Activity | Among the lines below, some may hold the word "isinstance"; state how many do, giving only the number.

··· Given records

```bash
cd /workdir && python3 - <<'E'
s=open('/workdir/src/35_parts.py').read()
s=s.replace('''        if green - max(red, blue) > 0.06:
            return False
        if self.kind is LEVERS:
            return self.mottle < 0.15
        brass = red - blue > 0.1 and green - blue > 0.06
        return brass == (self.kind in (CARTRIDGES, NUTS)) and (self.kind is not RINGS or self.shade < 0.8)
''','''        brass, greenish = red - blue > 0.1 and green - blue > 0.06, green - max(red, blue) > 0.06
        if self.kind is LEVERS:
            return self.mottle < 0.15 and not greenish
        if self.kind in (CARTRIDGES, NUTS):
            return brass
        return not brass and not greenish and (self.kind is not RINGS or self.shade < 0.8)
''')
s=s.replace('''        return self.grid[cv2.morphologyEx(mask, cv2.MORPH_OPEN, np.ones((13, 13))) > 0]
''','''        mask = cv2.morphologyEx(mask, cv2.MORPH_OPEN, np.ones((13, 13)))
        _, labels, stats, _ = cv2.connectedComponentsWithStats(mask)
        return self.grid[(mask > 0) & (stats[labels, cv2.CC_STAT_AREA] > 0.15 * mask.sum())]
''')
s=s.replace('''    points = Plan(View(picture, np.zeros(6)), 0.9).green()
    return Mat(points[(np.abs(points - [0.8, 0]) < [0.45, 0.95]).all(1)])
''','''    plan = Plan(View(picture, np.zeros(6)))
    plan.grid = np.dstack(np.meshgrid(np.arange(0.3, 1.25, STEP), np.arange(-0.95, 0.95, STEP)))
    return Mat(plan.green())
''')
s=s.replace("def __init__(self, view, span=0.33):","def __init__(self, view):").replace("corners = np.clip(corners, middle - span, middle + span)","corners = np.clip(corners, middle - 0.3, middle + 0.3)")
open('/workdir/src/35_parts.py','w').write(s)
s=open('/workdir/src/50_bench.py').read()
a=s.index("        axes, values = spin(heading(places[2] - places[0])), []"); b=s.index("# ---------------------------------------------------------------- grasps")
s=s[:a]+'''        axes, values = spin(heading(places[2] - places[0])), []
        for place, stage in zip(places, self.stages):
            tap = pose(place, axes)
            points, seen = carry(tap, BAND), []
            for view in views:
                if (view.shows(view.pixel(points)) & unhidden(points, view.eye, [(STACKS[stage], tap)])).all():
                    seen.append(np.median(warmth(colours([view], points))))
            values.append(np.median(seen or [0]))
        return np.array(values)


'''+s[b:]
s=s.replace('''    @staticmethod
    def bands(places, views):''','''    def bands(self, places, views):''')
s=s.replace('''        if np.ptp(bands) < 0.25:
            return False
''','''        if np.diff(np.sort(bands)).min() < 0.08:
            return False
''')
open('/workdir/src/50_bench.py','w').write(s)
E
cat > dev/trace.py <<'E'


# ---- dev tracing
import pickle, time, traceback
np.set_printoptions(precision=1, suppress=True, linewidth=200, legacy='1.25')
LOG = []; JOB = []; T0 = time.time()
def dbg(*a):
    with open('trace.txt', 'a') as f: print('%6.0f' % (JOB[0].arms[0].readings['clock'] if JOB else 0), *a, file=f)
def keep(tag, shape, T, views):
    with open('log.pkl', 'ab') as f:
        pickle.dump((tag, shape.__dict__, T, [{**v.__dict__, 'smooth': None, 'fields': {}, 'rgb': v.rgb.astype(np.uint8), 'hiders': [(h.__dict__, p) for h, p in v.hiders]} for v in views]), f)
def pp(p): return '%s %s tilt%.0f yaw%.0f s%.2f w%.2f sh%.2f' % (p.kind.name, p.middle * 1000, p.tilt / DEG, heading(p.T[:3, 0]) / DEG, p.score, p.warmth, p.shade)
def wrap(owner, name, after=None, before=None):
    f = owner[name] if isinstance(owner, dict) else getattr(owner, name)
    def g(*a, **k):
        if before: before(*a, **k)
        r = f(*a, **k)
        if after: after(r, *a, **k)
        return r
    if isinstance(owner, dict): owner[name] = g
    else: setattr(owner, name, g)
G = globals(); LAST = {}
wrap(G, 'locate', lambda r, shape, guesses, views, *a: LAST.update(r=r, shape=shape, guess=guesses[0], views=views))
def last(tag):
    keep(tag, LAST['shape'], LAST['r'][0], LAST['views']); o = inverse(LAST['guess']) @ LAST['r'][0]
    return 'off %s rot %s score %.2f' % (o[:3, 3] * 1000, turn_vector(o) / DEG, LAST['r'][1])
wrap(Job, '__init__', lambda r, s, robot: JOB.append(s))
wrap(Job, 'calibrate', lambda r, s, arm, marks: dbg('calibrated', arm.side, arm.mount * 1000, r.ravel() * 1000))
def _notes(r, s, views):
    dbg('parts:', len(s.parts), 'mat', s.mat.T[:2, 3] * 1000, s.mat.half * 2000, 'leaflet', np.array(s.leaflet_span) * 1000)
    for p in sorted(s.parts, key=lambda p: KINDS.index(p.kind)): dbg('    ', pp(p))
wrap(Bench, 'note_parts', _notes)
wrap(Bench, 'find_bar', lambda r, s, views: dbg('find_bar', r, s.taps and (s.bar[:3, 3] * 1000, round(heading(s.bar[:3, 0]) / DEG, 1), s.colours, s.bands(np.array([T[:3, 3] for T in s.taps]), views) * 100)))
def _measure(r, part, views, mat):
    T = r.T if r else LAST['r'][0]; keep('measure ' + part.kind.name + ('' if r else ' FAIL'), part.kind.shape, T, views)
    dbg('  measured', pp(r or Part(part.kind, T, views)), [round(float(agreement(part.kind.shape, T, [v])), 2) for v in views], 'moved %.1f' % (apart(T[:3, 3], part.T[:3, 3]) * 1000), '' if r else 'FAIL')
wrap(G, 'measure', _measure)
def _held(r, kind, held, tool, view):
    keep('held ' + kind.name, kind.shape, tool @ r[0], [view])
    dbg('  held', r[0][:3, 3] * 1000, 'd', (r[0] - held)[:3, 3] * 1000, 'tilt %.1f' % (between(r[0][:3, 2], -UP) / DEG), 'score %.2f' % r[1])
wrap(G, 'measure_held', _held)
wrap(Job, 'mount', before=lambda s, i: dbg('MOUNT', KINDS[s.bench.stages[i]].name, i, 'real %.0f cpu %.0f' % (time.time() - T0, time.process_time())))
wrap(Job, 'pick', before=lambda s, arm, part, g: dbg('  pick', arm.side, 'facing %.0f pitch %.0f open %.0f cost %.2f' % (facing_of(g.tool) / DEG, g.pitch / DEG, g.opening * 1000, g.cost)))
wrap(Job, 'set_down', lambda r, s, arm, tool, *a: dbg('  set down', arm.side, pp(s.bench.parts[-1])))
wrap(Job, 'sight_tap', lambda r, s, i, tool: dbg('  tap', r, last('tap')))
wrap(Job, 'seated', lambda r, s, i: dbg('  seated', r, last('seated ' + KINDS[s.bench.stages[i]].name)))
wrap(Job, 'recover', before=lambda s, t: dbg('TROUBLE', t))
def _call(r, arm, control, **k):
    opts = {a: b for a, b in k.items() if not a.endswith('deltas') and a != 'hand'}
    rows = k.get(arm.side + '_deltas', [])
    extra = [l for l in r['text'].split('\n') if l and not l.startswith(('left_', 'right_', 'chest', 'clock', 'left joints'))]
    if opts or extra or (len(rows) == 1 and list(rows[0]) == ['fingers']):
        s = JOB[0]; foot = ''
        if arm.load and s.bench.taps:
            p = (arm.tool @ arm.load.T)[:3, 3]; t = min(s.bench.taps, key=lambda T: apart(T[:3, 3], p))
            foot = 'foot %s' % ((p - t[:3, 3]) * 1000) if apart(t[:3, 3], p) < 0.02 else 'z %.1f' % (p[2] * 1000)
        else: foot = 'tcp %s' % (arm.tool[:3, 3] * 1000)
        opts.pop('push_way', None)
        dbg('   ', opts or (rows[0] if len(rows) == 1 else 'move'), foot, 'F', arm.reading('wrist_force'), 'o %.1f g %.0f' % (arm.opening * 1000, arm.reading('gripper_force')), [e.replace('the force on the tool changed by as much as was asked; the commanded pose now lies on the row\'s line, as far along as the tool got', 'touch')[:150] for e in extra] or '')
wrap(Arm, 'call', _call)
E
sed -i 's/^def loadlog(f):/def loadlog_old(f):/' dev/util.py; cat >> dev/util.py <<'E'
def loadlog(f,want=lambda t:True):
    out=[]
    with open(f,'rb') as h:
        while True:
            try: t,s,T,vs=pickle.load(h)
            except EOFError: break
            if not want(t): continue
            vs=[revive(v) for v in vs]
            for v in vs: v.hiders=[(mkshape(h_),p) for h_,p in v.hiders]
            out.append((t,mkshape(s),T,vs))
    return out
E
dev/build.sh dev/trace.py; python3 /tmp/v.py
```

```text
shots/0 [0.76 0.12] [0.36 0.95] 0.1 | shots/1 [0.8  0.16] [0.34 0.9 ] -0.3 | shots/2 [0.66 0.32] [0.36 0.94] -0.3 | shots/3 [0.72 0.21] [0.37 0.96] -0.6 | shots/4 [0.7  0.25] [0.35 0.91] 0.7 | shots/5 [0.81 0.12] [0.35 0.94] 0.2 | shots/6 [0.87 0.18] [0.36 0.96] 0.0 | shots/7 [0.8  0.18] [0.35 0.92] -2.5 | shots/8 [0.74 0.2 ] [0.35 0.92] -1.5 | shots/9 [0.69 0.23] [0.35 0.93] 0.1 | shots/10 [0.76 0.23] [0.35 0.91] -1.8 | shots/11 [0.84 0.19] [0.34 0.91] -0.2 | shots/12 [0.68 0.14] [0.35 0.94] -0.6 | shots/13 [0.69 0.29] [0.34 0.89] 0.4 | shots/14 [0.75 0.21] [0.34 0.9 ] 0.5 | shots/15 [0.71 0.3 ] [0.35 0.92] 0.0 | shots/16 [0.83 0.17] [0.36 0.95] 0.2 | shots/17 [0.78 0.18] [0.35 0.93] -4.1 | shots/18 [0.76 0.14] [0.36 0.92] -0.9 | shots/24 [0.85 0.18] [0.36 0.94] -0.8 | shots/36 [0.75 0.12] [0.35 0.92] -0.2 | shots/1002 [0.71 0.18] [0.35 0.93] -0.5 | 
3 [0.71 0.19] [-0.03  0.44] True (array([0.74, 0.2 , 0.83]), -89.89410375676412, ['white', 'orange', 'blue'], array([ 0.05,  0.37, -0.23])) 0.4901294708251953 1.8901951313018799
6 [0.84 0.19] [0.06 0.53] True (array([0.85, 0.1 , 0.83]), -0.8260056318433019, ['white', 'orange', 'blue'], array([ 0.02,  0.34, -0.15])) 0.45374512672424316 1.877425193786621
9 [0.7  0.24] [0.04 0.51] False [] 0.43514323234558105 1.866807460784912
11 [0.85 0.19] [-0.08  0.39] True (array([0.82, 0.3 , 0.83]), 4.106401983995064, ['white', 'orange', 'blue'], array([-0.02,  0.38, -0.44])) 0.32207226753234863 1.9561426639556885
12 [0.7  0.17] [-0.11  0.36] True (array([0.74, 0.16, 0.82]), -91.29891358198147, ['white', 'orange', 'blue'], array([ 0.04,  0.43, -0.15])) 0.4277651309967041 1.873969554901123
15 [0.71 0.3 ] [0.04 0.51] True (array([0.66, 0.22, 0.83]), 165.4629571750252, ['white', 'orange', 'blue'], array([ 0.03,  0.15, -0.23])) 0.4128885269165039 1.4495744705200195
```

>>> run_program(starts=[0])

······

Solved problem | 2